APRA’s heat map exposes poorly performing super funds
Choosing a good super fund is one of those really important things in life that gets put on the backburner.
However, the good news is that one of our regulators – the Australian Prudential Regulation Authority (APRA) – has done the hard work so that you don’t have to.
That is where the good news stops because APRA identifies that 44% of choice funds are producing returns that are below benchmarks.
That means around $10 billion of Australians’ retirement savings are invested in dud superannuation products that are producing “significantly poor investment returns”.
The important thing to remember is that you definitely don’t want to be in one of these funds, which means you should take a much closer look at your fund and its long-term performance – particularly if it has names on it such as Colonial First State, OnePath, BT Funds Management and Equity Trustees.
What has become apparent from APRA’s excellent heat map research is that there are some keys to looking for a good fund that are fairly easy to follow and absolutely vital if you want to have a good retirement – which is much more likely if you have a fund that achieves or exceeds basic long-term benchmarks.
Focus on fees first
The first such key bit of information is the fees charged by the fund.
High, uncompetitive fees are perhaps the greatest indicator that returns will be substandard, just because the very fact of the high fee detracts from returns.
It is no good sticking with a high fee fund hoping its returns will suddenly spring back – depressingly, such funds have a habit of limping along for many years, dragging down the cumulative returns of their hopeful members along the journey.
The best example of this is funds that have closed to new members which are much more likely to underperform and to charge high fees.
Many of these funds are closed to new members because of low demand or previous poor performance but they have an unhappy knack of continuing to milk their existing members for high fees.
Some have even suggested it is the business model of some funds.
Many of those members may only be hanging around because they are attached to the insurance cover in their fund or are just apathetic about their super but they pay a very high price for such apathy.
As well as suffering poor investment performance, the APRA analysis found average annual fees for account balances of $50,000 in closed choice products was $225, compared with $149 for open products.
It is worth remembering that MySuper default funds charge even lower fees, averaging $137 for a $50,000 account balance.
Compare long term net performance
The second most important way to choose a new super fund is to look for solid performance over the long term.
The combination of low fees and good performance tends to indicate a fund that has a sound investment system that is more likely to keep producing good results.
While we all know the old warning that past performance is not a reliable guide to future performance but that applies more to the short term, which is why looking at eight-year net investment performances like APRA does is such a powerful tool.

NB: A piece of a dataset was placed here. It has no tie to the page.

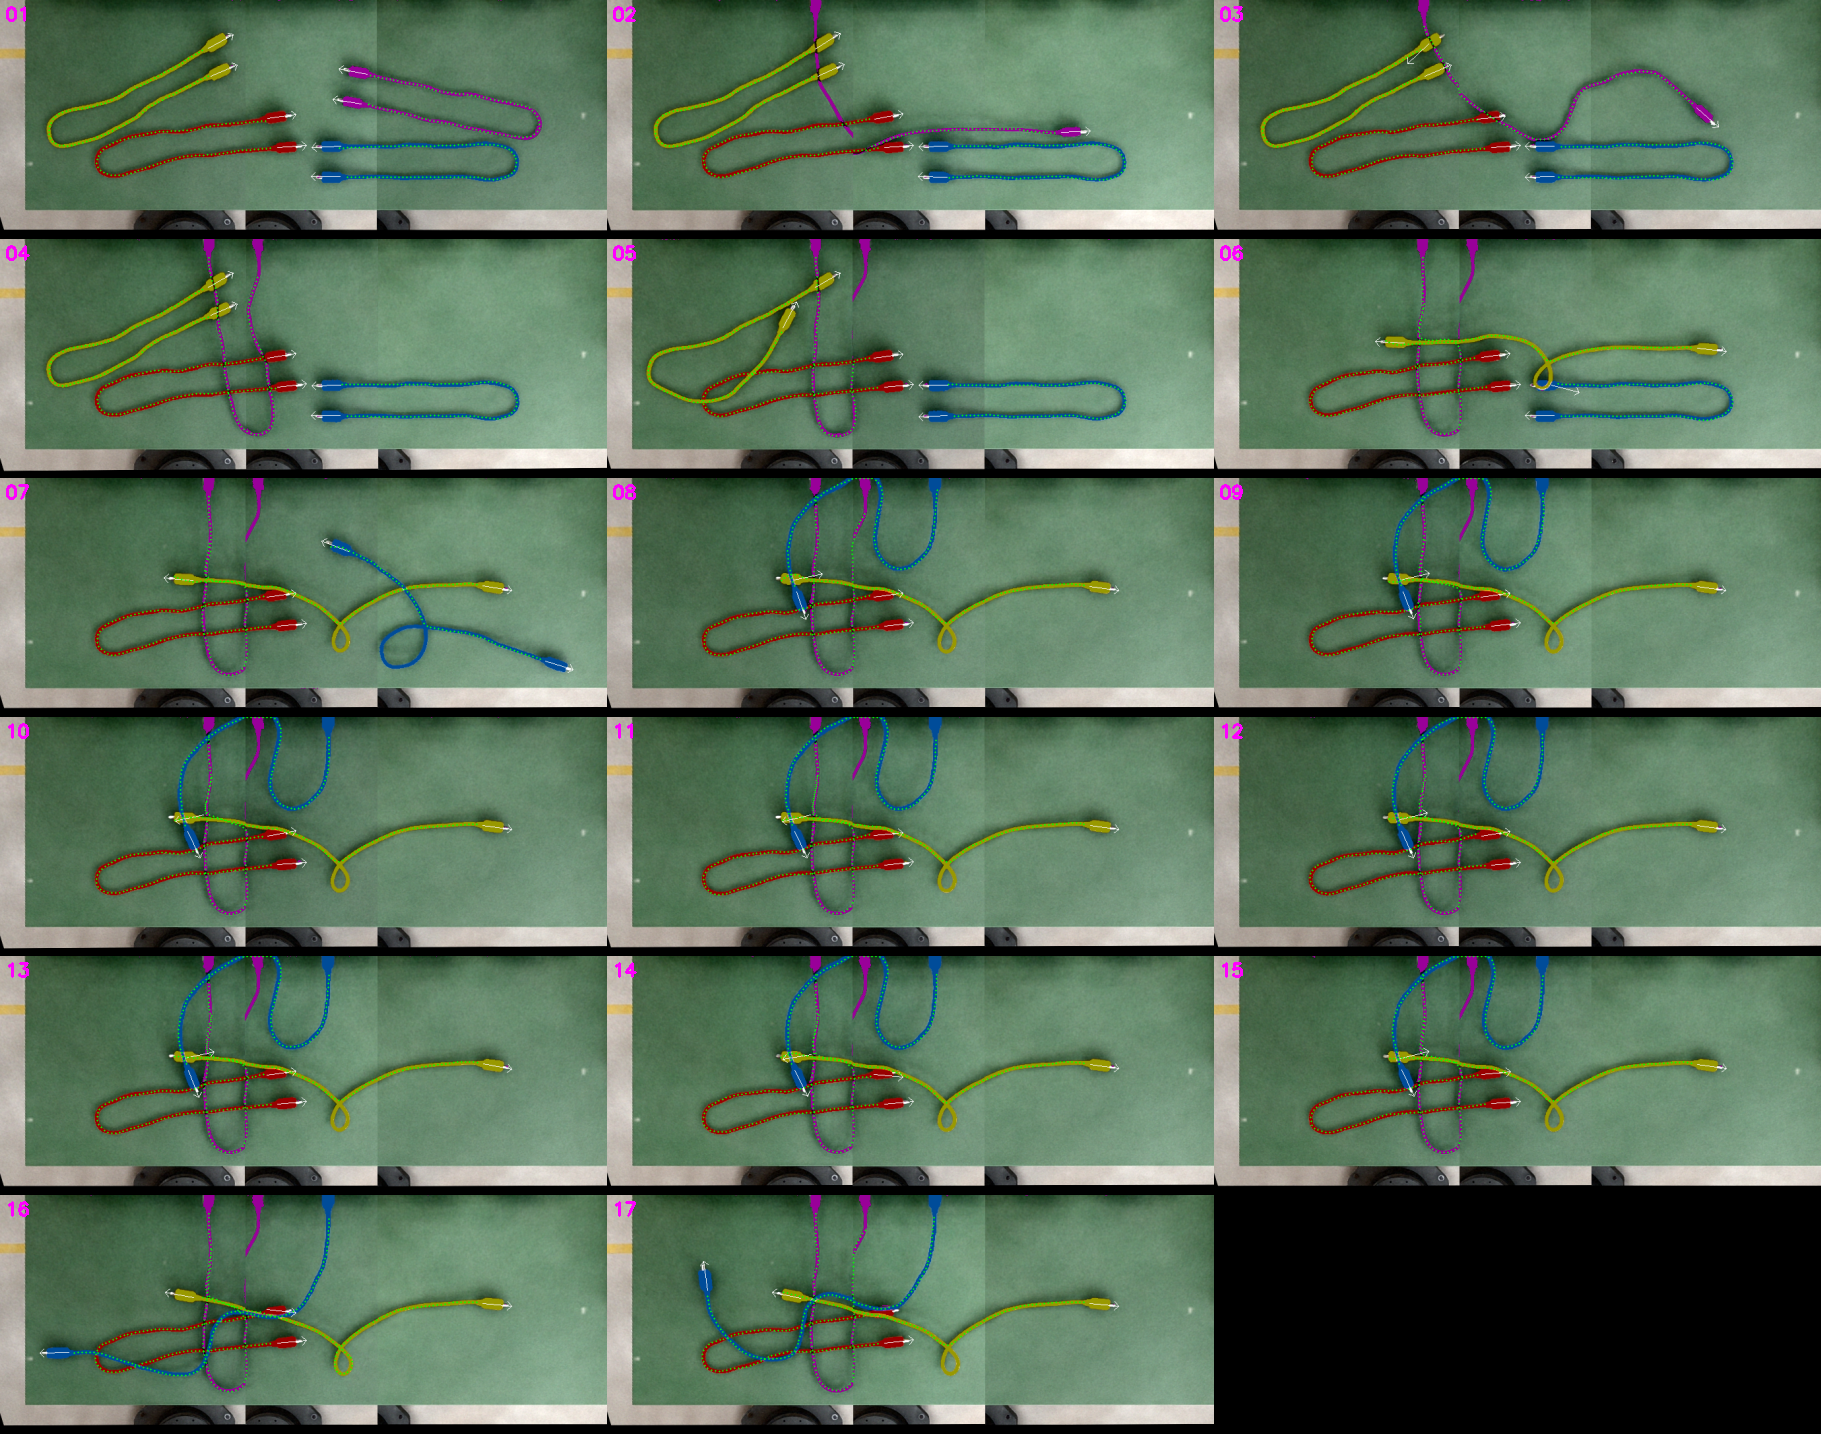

The latest heat map showed 20% of all the choice products that had eight-year histories were significantly underperforming the benchmarks set by the watchdog – with OnePath overseeing the most dud funds.
Other poorly performing funds included Colonial First State, the Energy Industries Superannuation Scheme, Equity Trustees and BT – all names that also appeared as “significantly poor” performers in the APRA review of default MySuper products last year.
APRA deputy chairwoman Margaret Cole said there were still “far too many products delivering substandard returns” to members and indicated that the regulator was going to get far more active with those managers who were perennial underperformers.
“APRA’s supervision of poorly performing choice products will intensify, and trustees can expect even greater scrutiny of their product offering,” she said.
“Trustees with products that are underperforming or have unjustifiably high fees – or both – will need to explain why they haven’t already moved their members to products with better performance and better fee structures.”
Get active and switch
The third key thing about choosing a super fund is to actually get active and engaged with your fund.
Among default MySuper funds there are some consequences for fund managers that consistently perform poorly – the main one being to close the fund to new members and to send information to members outlining their poor performance.
This doesn’t happen for choice funds for the very good reason that they have been “chosen” by the member – often many years previously and sometimes when working in a totally different job or industry.
If a fund you are in appears in the “dud” area of APRA’s heatmap analysis – which you can check here – it is up to you to exercise that choice by switching to a better fund as soon as you can.
Don’t wait for regulators to chide the fund managers or for some miraculous renaissance down the track – vote with your feet and get into a low fee, well performed fund with adequate insurance cover straight away.
It is not a difficult procedure once you have done the research and found a new fund that you are happy with.
The new fund should be able to handle the transfer – all you need to do is a little bit of homework, advise anybody contributing to your super of the new details and watch to make sure your new fund keeps appearing at benchmark or above in the future.